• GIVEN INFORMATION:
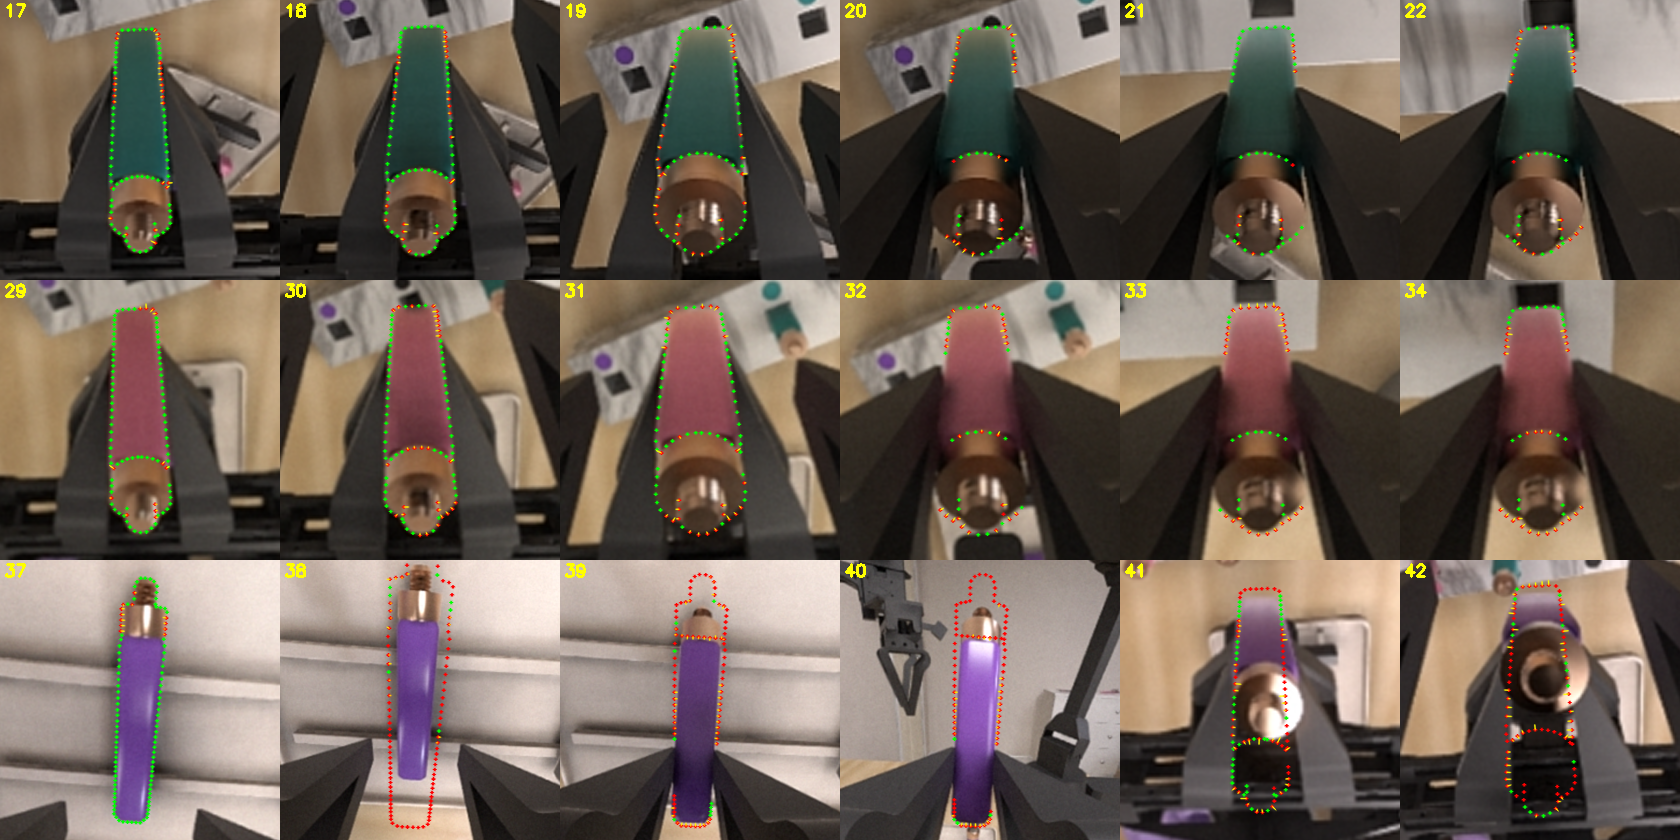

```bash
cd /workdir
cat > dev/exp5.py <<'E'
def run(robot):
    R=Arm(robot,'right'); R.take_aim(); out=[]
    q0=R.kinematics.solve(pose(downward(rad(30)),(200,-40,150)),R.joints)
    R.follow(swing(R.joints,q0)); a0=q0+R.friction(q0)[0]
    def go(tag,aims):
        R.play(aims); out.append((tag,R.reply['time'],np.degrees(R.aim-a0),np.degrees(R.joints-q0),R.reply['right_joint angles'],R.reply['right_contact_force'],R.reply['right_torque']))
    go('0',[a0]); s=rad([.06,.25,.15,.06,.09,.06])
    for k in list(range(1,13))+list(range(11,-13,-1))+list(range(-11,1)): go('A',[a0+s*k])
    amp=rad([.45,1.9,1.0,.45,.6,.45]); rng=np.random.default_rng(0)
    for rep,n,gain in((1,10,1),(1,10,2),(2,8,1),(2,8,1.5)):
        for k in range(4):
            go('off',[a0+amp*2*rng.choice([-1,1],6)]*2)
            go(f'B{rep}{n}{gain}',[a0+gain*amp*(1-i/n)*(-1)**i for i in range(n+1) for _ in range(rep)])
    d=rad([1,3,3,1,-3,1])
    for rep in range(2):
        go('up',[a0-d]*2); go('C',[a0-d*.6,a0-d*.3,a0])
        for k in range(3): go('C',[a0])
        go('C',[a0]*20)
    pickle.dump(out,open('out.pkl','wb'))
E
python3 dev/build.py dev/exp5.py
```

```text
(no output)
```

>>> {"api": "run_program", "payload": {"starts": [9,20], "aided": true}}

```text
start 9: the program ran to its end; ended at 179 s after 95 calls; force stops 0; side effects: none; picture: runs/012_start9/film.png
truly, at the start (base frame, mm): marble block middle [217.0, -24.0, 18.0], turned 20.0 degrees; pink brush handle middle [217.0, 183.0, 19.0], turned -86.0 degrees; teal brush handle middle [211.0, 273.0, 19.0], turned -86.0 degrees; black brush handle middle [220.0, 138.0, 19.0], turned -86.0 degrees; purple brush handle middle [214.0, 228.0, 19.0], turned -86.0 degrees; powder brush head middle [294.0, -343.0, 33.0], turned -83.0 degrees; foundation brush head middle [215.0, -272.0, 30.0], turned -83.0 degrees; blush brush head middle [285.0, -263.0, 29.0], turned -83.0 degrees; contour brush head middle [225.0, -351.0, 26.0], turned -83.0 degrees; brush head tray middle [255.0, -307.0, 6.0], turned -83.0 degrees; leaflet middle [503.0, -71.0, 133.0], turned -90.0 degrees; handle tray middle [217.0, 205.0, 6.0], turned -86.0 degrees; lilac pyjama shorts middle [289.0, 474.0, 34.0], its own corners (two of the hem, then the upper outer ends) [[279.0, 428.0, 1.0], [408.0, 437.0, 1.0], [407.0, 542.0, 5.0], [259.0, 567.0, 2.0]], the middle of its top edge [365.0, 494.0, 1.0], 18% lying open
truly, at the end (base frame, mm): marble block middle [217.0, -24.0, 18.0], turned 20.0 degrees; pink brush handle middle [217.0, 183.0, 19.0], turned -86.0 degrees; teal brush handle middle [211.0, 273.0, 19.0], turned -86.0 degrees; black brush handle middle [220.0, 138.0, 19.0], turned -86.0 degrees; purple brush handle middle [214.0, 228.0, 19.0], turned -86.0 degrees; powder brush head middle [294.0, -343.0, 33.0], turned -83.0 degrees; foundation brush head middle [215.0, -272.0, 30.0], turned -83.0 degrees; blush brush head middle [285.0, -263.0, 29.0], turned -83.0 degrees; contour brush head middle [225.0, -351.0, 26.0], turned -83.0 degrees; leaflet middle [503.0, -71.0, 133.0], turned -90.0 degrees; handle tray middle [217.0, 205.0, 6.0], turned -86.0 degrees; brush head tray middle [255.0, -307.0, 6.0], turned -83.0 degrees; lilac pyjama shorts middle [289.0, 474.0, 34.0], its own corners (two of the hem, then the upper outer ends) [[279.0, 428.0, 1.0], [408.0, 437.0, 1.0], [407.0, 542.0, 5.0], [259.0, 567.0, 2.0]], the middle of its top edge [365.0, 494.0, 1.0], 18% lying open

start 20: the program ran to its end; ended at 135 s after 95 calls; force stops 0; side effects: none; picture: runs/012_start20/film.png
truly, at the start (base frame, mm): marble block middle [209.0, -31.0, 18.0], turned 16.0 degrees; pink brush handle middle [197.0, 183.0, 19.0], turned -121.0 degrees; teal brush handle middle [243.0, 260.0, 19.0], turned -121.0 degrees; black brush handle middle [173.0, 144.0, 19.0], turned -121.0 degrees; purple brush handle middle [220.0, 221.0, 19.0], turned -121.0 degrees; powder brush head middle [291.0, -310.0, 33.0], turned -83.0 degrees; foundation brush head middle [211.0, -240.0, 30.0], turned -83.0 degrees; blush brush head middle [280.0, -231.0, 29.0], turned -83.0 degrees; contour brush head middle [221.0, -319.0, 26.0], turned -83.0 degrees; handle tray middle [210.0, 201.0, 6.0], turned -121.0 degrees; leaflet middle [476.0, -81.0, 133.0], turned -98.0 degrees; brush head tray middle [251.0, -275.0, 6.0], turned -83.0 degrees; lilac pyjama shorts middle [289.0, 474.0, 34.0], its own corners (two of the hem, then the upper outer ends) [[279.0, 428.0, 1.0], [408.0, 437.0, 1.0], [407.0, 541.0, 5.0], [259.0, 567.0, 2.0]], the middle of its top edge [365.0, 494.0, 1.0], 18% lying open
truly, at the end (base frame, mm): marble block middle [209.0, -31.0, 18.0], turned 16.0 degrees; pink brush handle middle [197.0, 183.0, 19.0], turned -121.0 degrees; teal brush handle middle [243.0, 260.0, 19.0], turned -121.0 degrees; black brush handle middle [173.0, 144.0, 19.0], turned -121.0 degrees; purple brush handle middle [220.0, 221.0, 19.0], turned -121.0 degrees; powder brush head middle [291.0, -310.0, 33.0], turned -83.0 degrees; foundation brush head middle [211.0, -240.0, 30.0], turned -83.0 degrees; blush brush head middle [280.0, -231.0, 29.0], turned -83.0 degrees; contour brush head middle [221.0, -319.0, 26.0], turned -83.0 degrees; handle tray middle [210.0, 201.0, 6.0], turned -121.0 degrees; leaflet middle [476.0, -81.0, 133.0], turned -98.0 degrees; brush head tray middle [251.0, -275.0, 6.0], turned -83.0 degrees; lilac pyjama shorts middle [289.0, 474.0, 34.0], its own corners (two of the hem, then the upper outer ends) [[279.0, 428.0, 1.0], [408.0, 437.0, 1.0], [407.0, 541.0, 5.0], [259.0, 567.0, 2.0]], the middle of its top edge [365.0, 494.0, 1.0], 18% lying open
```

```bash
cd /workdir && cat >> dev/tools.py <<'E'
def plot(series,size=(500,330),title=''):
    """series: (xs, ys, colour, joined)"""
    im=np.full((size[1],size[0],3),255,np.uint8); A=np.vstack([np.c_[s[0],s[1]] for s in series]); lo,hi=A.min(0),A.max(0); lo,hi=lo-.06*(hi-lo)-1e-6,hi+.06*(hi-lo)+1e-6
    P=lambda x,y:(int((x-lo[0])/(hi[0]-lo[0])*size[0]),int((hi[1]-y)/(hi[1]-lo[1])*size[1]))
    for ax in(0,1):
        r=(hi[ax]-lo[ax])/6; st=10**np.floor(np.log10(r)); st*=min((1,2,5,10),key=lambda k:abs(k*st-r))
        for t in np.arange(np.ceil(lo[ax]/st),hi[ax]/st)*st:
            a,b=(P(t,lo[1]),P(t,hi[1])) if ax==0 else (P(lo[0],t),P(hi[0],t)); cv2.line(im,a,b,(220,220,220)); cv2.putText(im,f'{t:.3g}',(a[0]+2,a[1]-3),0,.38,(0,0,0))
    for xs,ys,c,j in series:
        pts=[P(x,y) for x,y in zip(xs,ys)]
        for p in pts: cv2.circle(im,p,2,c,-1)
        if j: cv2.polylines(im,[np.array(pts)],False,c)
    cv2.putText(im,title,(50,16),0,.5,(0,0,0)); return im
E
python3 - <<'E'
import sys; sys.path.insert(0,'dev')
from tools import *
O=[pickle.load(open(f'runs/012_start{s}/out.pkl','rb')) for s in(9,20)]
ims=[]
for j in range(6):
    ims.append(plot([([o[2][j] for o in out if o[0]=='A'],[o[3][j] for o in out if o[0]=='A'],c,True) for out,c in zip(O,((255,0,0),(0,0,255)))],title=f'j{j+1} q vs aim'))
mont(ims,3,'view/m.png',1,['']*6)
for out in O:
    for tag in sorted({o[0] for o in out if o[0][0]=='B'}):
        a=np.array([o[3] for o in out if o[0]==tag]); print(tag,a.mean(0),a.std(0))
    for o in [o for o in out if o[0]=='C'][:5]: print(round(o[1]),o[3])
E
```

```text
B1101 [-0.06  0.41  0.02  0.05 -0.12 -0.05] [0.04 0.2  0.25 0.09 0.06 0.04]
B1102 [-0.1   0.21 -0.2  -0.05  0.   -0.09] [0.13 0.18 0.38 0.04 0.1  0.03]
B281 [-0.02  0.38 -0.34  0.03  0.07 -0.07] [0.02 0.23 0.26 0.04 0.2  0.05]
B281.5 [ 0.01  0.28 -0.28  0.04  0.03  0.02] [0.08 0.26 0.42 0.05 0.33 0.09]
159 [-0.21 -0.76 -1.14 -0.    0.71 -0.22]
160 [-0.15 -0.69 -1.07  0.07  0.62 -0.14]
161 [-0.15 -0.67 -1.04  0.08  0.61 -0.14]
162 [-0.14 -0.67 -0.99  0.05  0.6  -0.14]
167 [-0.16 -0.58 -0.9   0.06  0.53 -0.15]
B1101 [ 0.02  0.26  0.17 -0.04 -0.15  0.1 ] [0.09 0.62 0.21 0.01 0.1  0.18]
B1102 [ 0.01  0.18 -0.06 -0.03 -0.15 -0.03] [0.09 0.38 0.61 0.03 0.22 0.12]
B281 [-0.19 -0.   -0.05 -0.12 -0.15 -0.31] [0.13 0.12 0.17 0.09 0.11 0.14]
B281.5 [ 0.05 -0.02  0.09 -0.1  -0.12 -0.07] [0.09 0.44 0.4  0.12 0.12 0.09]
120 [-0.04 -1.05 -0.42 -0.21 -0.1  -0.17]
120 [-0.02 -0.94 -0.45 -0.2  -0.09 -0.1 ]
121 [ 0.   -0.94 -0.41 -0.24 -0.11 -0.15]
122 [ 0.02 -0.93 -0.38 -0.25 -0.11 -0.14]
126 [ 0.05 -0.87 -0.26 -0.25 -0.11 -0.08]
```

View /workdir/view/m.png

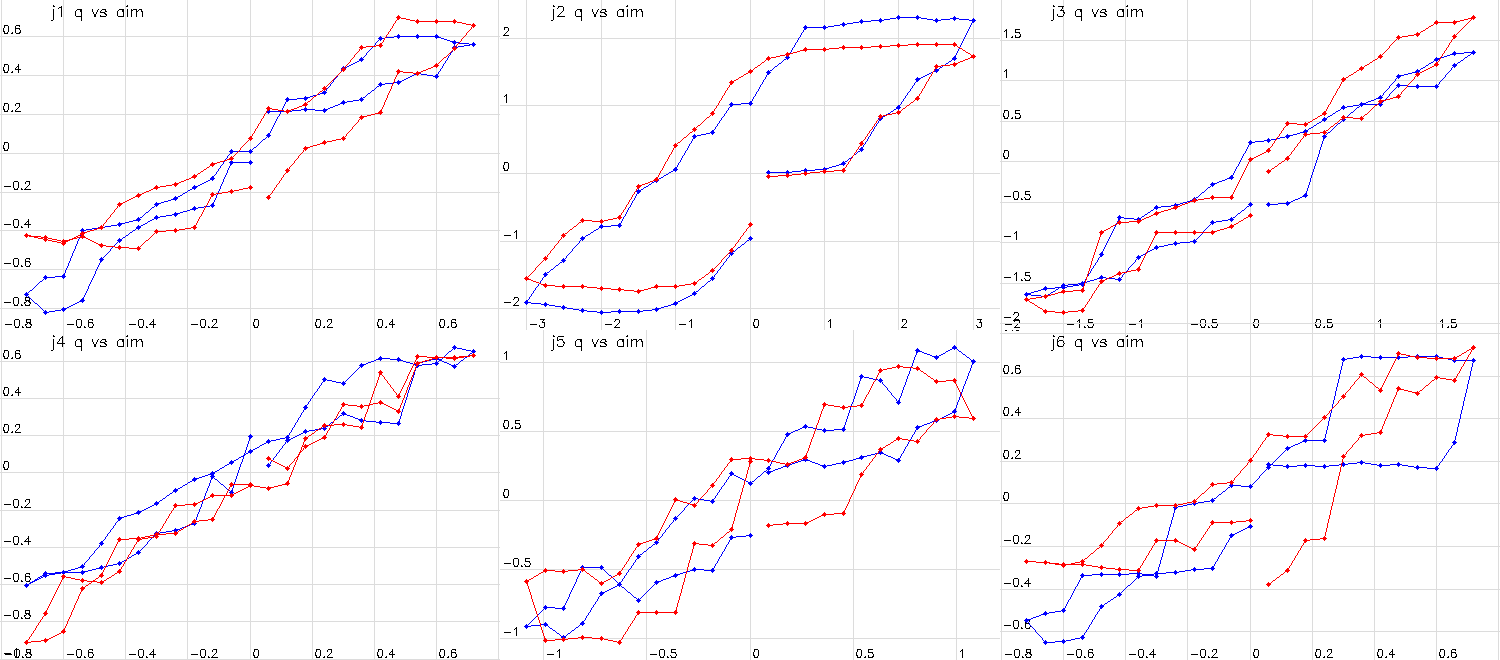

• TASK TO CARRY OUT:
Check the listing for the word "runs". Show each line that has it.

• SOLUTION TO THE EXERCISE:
start 9: the program ran to its end; ended at 179 s after 95 calls; force stops 0; side effects: none; picture: runs/012_start9/film.png
start 20: the program ran to its end; ended at 135 s after 95 calls; force stops 0; side effects: none; picture: runs/012_start20/film.png
O=[pickle.load(open(f'runs/012_start{s}/out.pkl','rb')) for s in(9,20)]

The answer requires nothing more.